Sunday, October 9, 2011

Feds crack down on Calif. pot dispensaries

SACRAMENTO - Federal prosecutors announced an aggressive crackdown on California pot dispensaries Friday, vowing to shut down dozens of growing and sales operations and saying that the worst offenders are using the cover of medical marijuana to act as storefront drug dealers.

Officials described it as the first coordinated statewide offensive against marijuana dealers and suppliers who use California's 15-year-old medical-marijuana law as legal cover for running sophisticated drug trafficking ventures in plain sight.

"California's marijuana industry supplies the nation," said U.S. Attorney Benjamin Wagner, citing a 2009 federal study that 72 percent of marijuana plants eradicated nationwide were grown in California. "Huge amounts of marijuana grown here in this state is flowing east to other states, and huge amounts of money are flowing back in the opposite direction."

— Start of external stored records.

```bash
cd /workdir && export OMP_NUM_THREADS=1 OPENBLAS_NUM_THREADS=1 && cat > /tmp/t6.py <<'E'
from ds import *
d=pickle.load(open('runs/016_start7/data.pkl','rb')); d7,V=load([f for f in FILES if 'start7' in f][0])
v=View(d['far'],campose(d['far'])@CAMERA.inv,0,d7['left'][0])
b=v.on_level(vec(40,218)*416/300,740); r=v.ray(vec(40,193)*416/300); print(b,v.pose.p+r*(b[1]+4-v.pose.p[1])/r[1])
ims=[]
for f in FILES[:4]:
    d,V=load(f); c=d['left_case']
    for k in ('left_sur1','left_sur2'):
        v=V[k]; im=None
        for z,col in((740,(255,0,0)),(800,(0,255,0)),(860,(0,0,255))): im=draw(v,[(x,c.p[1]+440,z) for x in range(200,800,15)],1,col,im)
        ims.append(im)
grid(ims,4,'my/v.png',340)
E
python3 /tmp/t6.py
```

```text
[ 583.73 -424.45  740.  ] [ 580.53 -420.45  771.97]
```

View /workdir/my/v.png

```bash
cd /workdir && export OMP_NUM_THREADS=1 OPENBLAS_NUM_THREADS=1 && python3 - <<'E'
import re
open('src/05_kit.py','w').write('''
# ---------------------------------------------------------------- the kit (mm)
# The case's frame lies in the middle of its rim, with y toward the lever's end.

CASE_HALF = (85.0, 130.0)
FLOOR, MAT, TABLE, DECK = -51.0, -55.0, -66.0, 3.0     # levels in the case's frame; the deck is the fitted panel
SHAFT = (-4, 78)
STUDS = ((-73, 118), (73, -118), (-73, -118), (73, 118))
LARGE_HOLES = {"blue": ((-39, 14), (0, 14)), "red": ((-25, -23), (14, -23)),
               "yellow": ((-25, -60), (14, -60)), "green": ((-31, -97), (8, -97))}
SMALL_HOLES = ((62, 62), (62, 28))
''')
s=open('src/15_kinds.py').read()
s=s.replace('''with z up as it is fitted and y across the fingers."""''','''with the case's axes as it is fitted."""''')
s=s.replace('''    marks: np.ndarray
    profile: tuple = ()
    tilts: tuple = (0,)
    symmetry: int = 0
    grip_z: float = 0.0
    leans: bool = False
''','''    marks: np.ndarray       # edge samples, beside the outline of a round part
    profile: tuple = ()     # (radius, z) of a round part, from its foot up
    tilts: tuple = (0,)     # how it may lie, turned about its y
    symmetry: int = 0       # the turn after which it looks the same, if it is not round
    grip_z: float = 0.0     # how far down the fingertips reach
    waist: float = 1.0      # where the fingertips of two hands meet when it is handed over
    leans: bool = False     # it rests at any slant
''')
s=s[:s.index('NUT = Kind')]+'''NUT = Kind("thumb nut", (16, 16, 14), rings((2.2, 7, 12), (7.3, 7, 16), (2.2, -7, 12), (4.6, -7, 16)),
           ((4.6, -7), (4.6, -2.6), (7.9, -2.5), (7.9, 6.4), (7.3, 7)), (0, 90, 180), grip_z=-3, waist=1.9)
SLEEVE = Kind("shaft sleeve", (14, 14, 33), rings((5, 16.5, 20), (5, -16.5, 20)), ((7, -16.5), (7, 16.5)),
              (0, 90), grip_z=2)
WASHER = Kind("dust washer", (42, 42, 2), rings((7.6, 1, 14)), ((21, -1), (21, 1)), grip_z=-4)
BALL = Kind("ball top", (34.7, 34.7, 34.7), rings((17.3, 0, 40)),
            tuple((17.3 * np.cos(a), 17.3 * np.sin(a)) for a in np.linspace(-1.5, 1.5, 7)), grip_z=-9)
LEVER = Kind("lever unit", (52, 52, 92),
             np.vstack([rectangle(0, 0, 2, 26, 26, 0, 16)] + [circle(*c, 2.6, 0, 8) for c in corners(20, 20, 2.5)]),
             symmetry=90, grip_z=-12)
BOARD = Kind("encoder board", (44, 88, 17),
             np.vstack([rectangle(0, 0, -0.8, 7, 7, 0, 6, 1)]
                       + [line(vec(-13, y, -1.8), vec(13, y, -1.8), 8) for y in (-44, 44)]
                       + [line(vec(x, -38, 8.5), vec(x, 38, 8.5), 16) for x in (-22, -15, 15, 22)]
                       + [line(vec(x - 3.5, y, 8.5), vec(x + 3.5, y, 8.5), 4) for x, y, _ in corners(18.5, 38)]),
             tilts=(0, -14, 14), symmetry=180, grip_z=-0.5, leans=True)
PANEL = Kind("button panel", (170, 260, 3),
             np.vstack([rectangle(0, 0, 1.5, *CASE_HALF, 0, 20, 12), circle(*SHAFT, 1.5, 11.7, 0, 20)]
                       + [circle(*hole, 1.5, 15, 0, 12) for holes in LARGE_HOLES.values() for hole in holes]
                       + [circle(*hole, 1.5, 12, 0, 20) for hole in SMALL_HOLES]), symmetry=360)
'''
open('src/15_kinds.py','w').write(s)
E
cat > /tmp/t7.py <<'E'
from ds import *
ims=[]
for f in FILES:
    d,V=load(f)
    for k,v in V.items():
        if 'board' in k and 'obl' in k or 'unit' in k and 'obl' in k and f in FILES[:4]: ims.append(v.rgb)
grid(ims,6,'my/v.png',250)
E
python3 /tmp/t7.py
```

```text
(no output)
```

The actions were geared toward stopping a proliferation that has led to thousands of pot shops opening their doors across the state. The spread was fueled partly by the Obama administration's assurance two years ago that it did not plan to devote federal resources to countering marijuana outlets operating in compliance with state laws.

One example cited by the prosecutors Friday: In one Orange County strip mall, eight of the 11 second-floor suites are occupied by dispensaries and doctors' offices where healthy individuals obtain "sham" recommendations to use medical marijuana.

It is "a Costco, Walmart-type model that we see across California," said Andre Birotte Jr., U.S. attorney in the Los Angeles area. Some people making money from medical marijuana openly revel in what some have called "the new California gold rush," he said.

Landlords leasing property to dozens of warehouses and agricultural parcels where marijuana is being grown and retail spaces where pot is sold over the counter are receiving written warnings to evict their tenants or face criminal charges or seizure of their assets, the state's four U.S. attorneys said.

"The intention regarding medical marijuana under California state law was to allow marijuana to be supplied to seriously ill people on a non-profit basis," said U.S. Attorney Melinda Haag, the top federal law-enforcement officer for the San Francisco Bay area. "What we are finding, however, is that California's laws have been hijacked by people who are in this to get rich and don't care at all about sick people."

The crackdown comes a little more than two months after the Obama administration toughened its stand on medical marijuana. For two years before that, federal officials had indicated they would not move aggressively against dispensaries in compliance with laws in the 16 states where pot is legal for people with doctors' recommendations.

The Department of Justice issued a policy memo to federal prosecutors in late June stating that marijuana dispensaries and licensed growers in states with medical-marijuana laws could face prosecution for violating federal drug and money-laundering laws. The effort to shutter California dispensaries appeared to be the most far-reaching effort so far to put that guidance into action.

Increased federal intervention will likely unify marijuana growers and sellers in a drive to change federal policy, National Cannabis Industry Association spokeswoman Melissa Milam said.

"We're not going anywhere. We're mothers, we're patients, we're family members of patients," she said. "We want to pay taxes, we want to be able to make deposits at our bank, we want to be a business."

Not all of the thousands of storefront pot dispensaries thought to be operating in the state are being targeted in the crackdown, which also involves new indictments and arrests of marijuana growers and vendors throughout the state over the past two weeks, said Wagner, who represents the state's Central Valley.

The strategies federal authorities are using vary somewhat, with warning letters issued by the U.S. attorney in San Diego giving recipients 45 days to comply and property owners in Los Angeles, Orange County and the Central Coast given just two weeks to evict pot dispensaries or growers.